Abbreviations: SD, standard deviation; SLN, sentinel lymph node.
To evaluate the potential influence of the technique used for the SLN detection in axillary staging among the three groups, a subgroup analysis was performed and no statistically significant differences were found between the technique of detection and SLN status, the number of metastatic SLN or the mean TTL (Figures 1 and 2).

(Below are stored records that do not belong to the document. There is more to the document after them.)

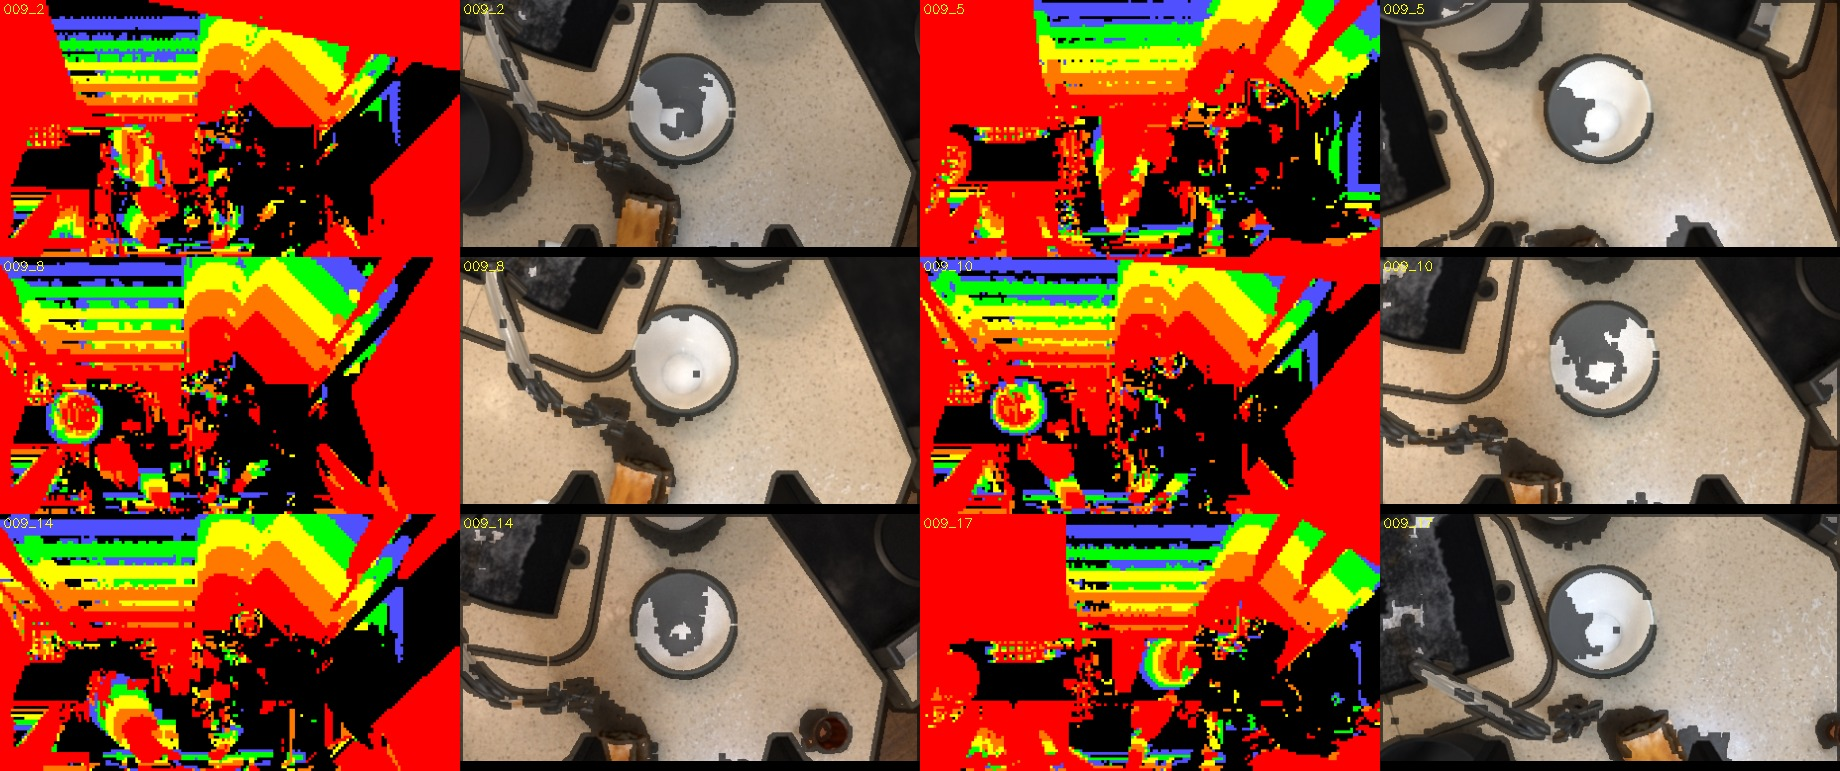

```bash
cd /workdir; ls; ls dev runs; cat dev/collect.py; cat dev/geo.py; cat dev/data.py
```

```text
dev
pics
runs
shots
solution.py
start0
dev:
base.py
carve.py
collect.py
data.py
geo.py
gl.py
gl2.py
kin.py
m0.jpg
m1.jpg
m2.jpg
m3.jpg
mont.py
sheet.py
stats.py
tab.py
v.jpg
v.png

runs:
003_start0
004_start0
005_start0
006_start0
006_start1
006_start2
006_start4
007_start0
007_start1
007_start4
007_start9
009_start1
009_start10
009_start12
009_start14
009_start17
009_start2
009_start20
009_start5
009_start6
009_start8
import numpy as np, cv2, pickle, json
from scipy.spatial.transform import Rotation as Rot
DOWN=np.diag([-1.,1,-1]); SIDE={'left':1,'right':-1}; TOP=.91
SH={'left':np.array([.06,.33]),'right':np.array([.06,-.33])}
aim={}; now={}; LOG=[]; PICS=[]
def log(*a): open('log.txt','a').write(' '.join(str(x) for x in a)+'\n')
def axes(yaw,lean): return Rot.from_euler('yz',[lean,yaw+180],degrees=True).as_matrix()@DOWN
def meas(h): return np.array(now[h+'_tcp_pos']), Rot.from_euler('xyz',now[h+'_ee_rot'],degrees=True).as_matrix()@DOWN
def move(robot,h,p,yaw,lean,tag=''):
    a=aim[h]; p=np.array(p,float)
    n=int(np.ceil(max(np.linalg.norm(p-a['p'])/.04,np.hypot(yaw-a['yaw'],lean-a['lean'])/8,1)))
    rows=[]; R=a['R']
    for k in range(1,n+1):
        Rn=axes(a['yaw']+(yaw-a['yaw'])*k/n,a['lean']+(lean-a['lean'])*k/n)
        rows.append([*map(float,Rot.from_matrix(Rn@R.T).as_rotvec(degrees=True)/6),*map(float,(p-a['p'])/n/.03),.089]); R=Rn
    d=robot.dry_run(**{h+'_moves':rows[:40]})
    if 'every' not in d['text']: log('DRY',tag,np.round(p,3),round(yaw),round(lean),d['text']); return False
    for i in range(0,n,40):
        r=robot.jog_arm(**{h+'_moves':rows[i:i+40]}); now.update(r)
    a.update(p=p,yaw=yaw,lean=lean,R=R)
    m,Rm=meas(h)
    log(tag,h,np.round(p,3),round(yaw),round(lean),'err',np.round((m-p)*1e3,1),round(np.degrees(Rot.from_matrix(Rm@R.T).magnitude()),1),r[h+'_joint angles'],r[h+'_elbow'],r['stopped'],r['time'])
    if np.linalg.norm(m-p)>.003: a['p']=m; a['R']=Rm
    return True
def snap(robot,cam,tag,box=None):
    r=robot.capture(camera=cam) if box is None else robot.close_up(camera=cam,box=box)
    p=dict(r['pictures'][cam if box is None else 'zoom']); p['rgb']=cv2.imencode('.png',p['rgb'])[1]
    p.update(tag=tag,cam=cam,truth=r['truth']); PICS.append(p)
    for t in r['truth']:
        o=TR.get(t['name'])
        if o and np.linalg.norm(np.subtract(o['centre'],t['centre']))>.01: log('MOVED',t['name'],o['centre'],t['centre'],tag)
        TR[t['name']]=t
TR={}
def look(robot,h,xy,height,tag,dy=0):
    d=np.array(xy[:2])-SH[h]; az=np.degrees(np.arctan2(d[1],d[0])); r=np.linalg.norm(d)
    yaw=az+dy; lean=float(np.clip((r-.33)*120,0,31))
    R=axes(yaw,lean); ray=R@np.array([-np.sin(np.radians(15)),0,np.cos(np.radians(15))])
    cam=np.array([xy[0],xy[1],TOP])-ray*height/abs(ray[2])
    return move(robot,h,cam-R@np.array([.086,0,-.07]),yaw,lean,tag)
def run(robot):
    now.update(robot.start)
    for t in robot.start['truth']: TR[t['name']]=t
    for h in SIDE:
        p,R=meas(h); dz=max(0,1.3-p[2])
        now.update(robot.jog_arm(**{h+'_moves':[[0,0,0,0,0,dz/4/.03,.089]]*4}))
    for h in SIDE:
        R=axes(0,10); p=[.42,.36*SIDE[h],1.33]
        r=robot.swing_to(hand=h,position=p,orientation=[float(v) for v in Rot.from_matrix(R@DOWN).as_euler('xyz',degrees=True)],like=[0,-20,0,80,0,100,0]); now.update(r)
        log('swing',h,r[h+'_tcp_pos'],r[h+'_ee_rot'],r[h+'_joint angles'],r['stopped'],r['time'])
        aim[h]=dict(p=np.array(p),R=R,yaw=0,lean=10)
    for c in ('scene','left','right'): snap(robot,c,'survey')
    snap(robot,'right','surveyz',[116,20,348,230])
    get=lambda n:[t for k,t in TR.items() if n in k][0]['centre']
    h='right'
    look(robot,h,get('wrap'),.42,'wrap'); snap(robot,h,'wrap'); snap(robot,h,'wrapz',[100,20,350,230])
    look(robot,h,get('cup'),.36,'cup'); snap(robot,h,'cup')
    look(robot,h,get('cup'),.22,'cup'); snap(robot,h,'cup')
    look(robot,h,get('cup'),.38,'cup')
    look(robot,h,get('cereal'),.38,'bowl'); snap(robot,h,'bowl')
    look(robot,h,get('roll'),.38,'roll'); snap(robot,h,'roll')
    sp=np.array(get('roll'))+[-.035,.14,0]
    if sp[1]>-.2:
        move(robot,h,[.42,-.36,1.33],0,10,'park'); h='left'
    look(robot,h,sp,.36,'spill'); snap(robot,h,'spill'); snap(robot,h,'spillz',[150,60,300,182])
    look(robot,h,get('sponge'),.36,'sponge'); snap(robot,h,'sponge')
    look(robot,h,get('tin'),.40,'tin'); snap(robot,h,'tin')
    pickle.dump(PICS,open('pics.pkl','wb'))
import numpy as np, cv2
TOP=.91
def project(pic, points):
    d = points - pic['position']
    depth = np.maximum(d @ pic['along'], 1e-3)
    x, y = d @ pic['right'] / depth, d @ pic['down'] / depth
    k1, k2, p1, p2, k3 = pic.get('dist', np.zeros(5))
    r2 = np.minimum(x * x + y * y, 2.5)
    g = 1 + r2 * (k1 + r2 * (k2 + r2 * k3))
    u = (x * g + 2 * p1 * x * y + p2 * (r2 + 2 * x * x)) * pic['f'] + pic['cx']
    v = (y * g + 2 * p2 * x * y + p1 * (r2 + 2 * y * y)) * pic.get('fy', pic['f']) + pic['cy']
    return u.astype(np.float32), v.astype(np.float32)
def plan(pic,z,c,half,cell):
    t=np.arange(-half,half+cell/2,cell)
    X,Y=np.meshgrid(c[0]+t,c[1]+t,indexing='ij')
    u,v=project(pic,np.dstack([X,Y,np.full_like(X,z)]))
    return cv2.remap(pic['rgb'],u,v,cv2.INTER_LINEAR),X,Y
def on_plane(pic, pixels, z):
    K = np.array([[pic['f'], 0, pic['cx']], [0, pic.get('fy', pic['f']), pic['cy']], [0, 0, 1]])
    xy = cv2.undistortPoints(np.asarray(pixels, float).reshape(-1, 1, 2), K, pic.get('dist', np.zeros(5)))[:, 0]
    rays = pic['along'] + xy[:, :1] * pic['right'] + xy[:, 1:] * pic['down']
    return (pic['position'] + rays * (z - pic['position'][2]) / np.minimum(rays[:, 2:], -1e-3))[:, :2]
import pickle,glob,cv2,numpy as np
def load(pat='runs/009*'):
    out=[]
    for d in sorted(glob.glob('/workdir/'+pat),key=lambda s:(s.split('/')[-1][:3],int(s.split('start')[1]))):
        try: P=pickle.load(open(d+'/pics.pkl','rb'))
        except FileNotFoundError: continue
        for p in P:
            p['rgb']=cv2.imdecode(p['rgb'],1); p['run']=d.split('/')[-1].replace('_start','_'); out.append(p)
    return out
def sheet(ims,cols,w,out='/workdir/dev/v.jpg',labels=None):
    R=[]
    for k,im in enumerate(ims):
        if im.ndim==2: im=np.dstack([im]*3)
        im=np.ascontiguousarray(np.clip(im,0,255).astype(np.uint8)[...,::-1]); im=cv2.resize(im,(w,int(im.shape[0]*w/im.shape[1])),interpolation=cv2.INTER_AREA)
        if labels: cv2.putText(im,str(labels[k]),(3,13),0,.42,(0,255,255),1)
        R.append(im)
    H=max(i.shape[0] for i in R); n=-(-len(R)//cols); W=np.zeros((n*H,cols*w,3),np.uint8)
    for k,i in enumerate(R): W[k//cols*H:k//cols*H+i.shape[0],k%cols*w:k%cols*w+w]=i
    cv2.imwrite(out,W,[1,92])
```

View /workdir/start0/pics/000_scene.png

TTL has shown to be of the utmost importance in clinical practice, especially for being considered an independent predictor of the non-SLN status, and hence, further subgroup analyses were performed with focus on the TTL. No statistically significant differences were found regarding TTL and clinicopathologic parameters, such as the technique used for SLN detection, tumor palpability, tumor grade, Ki67, and intrinsic molecular subtype (Figure 2).
4. Discussion
SLN biopsy is the standard approach for axillary staging in early BC patients with clinically negative axilla, which has long become a less-invasive alternative to ALND. Nevertheless, SLNB still has a non-neglectable false-negative rate in predicting ALN status, even with the OSNA assay. Indeed, novel molecular imaging technologies combined with artificial intelligence predictive models will help to optimize axillary staging interventions, even without requiring SLNB. Hence, it is crucial to evaluate potential prediction factors of ALN involvement.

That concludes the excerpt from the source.